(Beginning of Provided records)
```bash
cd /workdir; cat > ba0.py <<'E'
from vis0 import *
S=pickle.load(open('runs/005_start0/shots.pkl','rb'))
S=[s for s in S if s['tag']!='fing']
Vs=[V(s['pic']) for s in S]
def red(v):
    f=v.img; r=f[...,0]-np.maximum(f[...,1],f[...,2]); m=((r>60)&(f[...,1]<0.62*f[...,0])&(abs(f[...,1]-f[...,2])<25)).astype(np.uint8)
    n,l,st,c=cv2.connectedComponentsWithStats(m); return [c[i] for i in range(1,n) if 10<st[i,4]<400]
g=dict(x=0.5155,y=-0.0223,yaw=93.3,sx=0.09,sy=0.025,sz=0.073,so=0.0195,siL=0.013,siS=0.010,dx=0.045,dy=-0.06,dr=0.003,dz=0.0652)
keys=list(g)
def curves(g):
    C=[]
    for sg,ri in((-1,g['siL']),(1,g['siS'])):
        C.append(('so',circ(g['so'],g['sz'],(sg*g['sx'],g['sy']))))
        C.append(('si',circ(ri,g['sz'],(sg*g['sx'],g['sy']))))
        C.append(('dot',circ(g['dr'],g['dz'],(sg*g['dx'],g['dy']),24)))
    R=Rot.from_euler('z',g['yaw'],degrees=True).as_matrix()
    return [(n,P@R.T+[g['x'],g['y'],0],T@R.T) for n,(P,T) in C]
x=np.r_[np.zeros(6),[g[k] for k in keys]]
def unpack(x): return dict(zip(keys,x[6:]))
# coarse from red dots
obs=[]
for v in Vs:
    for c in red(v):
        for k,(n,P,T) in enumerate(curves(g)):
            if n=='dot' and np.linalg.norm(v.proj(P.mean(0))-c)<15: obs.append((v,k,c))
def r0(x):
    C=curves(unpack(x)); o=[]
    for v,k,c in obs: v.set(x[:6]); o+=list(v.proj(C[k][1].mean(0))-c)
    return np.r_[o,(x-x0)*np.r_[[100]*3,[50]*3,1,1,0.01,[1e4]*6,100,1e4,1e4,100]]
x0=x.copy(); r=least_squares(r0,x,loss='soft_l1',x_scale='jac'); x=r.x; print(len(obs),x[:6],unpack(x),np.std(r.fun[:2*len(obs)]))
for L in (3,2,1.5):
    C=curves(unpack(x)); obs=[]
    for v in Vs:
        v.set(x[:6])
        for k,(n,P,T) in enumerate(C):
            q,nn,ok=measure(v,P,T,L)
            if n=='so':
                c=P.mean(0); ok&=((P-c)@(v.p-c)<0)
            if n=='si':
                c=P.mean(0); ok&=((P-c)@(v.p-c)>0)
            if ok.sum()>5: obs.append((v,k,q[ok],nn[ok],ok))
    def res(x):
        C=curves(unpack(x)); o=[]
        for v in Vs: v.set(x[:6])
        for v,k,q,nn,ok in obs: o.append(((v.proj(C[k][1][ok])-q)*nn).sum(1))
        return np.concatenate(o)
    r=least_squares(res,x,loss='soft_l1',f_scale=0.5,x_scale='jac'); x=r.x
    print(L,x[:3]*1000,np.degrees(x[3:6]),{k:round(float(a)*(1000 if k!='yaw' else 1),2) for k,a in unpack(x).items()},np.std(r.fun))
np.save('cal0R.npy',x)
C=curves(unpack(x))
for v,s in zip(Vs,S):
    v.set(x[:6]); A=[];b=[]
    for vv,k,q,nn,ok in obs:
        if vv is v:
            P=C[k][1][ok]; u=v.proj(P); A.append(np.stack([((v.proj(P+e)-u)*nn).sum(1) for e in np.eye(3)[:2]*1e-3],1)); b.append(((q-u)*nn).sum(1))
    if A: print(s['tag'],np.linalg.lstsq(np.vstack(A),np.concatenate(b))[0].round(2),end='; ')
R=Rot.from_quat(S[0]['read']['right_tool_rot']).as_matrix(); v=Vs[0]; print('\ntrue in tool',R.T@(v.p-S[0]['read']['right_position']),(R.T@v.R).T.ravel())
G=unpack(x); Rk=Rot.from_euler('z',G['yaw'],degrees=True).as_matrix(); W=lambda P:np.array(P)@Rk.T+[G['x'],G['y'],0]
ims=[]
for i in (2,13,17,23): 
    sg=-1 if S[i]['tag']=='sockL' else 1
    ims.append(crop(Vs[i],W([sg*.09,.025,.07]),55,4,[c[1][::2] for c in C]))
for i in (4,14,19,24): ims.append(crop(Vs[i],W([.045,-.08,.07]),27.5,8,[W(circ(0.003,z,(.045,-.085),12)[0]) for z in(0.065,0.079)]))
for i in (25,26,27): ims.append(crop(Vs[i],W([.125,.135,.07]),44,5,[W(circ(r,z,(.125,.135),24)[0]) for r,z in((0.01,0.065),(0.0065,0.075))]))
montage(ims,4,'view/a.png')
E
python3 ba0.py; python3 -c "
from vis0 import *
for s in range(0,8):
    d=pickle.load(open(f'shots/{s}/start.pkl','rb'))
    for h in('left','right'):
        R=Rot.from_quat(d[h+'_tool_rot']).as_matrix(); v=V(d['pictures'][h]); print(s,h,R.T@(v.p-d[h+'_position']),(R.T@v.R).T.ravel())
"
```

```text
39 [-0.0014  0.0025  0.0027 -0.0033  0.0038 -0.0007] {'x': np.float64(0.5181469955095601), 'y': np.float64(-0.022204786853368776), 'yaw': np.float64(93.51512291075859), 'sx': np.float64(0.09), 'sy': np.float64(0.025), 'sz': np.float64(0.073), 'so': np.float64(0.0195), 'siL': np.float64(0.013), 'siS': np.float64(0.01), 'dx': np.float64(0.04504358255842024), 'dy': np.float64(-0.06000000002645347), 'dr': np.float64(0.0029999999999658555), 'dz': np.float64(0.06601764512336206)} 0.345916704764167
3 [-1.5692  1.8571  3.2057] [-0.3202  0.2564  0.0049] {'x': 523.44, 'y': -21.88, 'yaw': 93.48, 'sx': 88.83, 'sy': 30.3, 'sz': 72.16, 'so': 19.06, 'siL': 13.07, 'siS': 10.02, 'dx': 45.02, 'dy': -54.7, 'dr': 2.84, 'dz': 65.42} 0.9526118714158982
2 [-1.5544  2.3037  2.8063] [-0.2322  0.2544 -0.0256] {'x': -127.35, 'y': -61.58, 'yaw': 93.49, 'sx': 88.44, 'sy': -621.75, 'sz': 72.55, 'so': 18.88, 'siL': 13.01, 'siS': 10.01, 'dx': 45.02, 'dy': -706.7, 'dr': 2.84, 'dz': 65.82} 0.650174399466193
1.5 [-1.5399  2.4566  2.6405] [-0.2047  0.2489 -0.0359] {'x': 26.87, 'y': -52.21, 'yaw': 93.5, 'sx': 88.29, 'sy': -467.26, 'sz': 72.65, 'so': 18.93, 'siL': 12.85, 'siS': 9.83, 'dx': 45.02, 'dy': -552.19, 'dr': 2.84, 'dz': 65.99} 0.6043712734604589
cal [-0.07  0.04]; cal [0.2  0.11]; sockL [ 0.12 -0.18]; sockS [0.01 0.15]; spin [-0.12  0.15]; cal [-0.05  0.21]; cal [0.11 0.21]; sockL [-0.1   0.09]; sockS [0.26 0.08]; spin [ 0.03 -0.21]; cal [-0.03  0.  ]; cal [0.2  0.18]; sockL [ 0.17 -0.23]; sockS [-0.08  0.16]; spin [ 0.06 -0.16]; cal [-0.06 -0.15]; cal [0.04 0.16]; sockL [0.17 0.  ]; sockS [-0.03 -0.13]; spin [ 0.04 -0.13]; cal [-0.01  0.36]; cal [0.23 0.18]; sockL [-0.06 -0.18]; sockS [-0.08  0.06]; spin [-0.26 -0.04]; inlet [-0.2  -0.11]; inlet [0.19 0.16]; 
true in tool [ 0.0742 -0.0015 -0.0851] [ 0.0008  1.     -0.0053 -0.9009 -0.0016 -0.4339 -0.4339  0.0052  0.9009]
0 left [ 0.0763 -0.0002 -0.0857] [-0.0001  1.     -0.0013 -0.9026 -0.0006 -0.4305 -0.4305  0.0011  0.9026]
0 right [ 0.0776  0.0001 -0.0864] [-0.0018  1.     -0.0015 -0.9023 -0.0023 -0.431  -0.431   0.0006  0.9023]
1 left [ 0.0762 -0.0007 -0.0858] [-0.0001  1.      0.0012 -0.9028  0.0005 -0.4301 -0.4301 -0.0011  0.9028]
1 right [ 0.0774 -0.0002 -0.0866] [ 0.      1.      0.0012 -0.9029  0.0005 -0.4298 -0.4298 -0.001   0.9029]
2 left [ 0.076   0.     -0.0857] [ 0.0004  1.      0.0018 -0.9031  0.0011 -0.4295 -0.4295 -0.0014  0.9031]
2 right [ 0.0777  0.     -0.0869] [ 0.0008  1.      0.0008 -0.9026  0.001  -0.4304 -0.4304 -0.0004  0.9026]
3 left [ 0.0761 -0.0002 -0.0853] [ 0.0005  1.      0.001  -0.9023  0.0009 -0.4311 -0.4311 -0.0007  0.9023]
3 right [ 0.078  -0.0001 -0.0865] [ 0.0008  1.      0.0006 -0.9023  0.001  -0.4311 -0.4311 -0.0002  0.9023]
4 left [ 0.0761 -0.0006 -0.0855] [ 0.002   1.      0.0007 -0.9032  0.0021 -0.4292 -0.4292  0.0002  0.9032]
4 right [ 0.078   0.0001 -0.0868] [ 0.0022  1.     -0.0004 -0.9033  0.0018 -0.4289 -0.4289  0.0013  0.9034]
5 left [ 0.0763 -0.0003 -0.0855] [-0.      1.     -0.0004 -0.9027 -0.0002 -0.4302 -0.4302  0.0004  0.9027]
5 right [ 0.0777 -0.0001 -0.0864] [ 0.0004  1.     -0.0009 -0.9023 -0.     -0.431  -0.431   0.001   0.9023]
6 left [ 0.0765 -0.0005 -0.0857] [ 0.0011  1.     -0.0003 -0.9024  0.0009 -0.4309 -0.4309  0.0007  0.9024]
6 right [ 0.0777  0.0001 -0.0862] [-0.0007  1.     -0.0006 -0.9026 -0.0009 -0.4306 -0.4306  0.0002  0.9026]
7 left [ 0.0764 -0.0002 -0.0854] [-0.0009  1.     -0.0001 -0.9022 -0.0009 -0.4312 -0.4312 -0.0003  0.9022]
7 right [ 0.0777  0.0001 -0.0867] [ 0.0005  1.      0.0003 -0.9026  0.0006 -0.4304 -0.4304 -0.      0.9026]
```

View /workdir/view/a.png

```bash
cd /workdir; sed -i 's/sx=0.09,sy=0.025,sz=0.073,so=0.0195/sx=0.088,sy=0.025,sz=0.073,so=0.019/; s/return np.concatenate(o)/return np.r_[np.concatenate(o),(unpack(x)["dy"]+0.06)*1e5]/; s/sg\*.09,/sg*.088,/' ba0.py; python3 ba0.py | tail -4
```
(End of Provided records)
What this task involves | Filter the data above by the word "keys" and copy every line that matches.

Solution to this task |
keys=list(g)
x=np.r_[np.zeros(6),[g[k] for k in keys]]
def unpack(x): return dict(zip(keys,x[6:]))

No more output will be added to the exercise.